Marília Góes era a mentora de todo o esquema, sendo a ordenadora de despesas, na qualidade de secretária da SIMS, de modo que tinha conhecimento e compactuava com todas as fraudes perpetradas no interior da secretaria, da qual ela era gestora.

Hécia Sousa era secretária adjunta da SIMS e, ainda, mantinha relação estreita com os donos do Instituto Vidas Parceiras. No decorrer das investigações foi autorizada a interceptação telefônica dos envolvidos, ficando clara a sua ligação com Carlos Colana e a conduta desvirtuada dos envolvidos no trato de convênios.

Júlio Cesar Paes de Araújo era o Gerente da Unidade de Material e Patrimônio e foi o responsável pelo envio da estimativa de preços, a qual foi negada pelas três empresas, supostamente, participantes.

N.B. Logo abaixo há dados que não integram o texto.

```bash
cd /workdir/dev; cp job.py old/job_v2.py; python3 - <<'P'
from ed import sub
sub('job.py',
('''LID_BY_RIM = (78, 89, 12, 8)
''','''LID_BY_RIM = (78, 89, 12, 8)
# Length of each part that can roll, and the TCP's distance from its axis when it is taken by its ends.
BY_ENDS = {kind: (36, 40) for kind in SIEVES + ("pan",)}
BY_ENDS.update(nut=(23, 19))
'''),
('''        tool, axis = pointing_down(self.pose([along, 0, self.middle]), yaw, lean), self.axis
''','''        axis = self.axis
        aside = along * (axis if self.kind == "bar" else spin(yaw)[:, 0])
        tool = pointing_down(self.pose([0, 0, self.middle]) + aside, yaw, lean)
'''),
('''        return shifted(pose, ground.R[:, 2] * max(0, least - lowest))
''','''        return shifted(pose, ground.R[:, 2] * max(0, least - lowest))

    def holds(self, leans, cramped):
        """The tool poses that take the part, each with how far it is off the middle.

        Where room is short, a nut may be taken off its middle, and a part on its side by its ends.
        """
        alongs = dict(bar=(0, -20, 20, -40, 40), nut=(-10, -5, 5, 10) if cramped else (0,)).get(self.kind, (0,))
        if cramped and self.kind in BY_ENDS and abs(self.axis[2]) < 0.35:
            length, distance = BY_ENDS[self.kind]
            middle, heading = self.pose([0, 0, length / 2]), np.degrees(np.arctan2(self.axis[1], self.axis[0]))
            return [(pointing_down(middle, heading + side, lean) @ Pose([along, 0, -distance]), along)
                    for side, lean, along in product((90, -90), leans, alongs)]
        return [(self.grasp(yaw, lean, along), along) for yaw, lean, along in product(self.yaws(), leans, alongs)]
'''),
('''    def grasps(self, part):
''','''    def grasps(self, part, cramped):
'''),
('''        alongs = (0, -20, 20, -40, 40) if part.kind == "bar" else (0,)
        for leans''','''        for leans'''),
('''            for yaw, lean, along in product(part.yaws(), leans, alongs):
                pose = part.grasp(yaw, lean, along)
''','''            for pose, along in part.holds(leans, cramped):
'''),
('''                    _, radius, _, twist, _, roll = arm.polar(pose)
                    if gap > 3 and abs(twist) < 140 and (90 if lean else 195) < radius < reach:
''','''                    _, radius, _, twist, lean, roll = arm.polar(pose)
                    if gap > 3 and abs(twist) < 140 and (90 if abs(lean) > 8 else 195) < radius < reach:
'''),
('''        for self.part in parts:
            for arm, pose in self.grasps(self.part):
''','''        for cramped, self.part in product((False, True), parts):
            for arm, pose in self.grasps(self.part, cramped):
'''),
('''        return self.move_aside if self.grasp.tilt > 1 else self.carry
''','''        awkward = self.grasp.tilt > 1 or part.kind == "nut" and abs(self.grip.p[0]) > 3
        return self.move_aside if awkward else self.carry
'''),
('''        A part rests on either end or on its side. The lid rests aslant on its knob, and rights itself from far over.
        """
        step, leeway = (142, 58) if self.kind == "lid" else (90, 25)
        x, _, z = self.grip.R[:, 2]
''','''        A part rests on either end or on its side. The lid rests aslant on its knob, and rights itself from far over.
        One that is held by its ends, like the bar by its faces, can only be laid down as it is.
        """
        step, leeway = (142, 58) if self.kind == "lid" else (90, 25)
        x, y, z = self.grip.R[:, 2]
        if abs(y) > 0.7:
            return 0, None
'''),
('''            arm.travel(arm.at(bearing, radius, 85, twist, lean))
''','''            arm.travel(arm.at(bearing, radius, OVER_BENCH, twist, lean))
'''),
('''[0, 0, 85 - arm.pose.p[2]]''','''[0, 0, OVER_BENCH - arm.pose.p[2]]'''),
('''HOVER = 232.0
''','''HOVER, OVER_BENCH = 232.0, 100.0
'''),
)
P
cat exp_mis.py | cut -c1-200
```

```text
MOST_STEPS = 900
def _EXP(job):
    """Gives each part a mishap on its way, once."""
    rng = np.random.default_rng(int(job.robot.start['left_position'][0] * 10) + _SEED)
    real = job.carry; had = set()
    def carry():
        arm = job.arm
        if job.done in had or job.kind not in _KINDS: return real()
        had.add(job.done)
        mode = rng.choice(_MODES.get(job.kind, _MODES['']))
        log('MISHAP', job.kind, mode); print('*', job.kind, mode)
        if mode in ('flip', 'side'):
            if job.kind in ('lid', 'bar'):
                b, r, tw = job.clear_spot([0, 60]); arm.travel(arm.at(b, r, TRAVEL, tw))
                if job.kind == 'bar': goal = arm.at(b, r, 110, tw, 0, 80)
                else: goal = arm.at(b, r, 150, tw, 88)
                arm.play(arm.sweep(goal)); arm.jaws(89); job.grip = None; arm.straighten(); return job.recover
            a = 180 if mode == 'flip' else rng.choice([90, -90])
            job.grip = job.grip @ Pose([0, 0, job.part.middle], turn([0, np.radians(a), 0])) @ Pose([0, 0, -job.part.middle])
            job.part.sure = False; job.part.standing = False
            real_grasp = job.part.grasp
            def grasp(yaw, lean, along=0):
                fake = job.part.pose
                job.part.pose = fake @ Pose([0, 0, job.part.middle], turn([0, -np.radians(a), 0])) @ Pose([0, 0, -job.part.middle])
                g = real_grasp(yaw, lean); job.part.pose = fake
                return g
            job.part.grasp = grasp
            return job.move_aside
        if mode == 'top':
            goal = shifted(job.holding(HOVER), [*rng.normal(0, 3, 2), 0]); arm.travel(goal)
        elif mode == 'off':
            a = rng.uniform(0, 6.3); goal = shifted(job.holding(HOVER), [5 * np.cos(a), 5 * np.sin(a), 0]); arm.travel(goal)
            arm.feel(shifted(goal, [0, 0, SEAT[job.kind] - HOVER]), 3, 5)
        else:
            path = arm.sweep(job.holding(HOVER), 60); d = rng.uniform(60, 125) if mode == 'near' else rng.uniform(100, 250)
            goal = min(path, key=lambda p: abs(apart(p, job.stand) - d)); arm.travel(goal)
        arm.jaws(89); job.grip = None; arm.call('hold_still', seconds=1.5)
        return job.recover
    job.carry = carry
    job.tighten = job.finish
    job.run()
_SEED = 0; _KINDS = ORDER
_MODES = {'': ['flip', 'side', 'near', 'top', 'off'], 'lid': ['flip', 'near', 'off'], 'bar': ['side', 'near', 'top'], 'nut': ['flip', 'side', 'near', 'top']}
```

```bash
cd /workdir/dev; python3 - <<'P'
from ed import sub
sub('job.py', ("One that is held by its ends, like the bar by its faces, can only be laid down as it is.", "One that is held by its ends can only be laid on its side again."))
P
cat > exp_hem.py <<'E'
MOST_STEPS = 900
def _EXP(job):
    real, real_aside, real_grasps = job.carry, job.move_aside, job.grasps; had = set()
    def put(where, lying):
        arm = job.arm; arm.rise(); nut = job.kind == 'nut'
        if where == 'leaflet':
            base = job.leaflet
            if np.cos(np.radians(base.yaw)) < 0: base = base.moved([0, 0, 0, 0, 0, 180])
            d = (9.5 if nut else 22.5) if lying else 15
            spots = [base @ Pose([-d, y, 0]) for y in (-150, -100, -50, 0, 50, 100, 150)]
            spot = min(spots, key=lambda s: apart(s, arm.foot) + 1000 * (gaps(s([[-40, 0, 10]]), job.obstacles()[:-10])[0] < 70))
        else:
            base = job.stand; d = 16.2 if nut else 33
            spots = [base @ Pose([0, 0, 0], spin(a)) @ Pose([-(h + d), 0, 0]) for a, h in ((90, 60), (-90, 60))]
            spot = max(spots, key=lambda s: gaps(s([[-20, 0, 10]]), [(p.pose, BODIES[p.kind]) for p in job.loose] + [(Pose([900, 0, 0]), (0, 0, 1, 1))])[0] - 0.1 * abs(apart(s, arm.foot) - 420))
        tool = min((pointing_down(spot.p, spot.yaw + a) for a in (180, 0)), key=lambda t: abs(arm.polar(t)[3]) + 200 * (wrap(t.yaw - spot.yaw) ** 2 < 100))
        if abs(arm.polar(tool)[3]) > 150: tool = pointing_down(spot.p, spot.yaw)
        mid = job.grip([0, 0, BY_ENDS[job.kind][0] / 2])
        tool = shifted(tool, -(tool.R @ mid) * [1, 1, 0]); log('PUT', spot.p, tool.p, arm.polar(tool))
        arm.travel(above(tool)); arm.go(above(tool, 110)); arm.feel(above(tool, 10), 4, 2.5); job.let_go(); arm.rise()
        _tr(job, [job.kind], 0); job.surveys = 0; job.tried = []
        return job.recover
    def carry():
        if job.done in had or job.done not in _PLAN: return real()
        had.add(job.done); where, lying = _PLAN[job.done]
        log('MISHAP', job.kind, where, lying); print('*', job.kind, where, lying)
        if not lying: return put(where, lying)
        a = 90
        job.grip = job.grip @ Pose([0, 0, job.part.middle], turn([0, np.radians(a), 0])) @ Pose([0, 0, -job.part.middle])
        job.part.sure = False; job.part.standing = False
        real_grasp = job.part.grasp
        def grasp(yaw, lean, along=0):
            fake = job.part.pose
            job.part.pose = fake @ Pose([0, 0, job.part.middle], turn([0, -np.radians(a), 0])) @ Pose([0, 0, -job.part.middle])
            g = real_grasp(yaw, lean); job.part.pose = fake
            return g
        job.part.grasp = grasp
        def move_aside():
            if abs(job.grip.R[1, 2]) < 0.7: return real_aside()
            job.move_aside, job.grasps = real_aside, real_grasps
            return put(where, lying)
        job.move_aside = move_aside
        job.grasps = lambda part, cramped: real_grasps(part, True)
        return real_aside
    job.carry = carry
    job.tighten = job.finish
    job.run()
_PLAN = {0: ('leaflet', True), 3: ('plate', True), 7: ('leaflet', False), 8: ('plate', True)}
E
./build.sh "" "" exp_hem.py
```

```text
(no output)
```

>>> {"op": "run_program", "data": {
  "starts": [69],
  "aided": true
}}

Logo, era conhecedor da fraude desde o seu princípio.

Marcus Vinicius de Barros era o pregoeiro responsável pela licitação, sendo omisso na observância aos dispositivos legais, bem como, declarou o Instituto Vidas Parceiras como empresa vencedora, sendo a única participante do pregão.

Paulo Roberto e Carlos Colona como representantes da empresa vitoriosa foram diretamente beneficiados pelo esquema fraudulento, que gerou enorme prejuízo ao erário público.

Dumitru Purcaru exercia o cargo de assessor de desenvolvimento institucional, vindo a, posteriormente, ocupar, de forma “curiosa”, a direção do Instituto Vidas Parceiras.

Crimes praticados

Fraude e dispensa ilegal de Licitação, delitos previstos nos artigos 89 e 90 da Lei Federal nº 8.666/93). “Há também, fortes indícios da prática de peculato (art. 312 do Código Penal) pelas denunciadas Marília Góes e Hécia Sousa, pois a análise da movimentação financeira e patrimonial demonstra que ambas possuíam bens, em valor e quantidade totalmente incompatíveis com as rendas declaradas, que, evidentemente, são resultado do esquema criminoso montado por ambas para fraudar licitações no âmbito da SIMS”, finaliza o promotor André Araújo.

Denunciados na Ação Penal

Marília Brito Xavier Góes; Hécia Maria da Silva Sousa; Julio Cesar Jacome Paes de Araújo; Marcus Vinicius de Barros; Paulo Roberto Chaves Rebolças; Carlos Colonna Filho e Dumitri Purcaru.

Ação por atos de improbidade administrativa

Os mesmos responderão, também, na esfera cível, por atos de improbidade administrativa, que visa, dentre outros, ressarcir o dano causado ao erário por meio do bloqueio de bens e outras medidas consideradas necessárias pela justiça.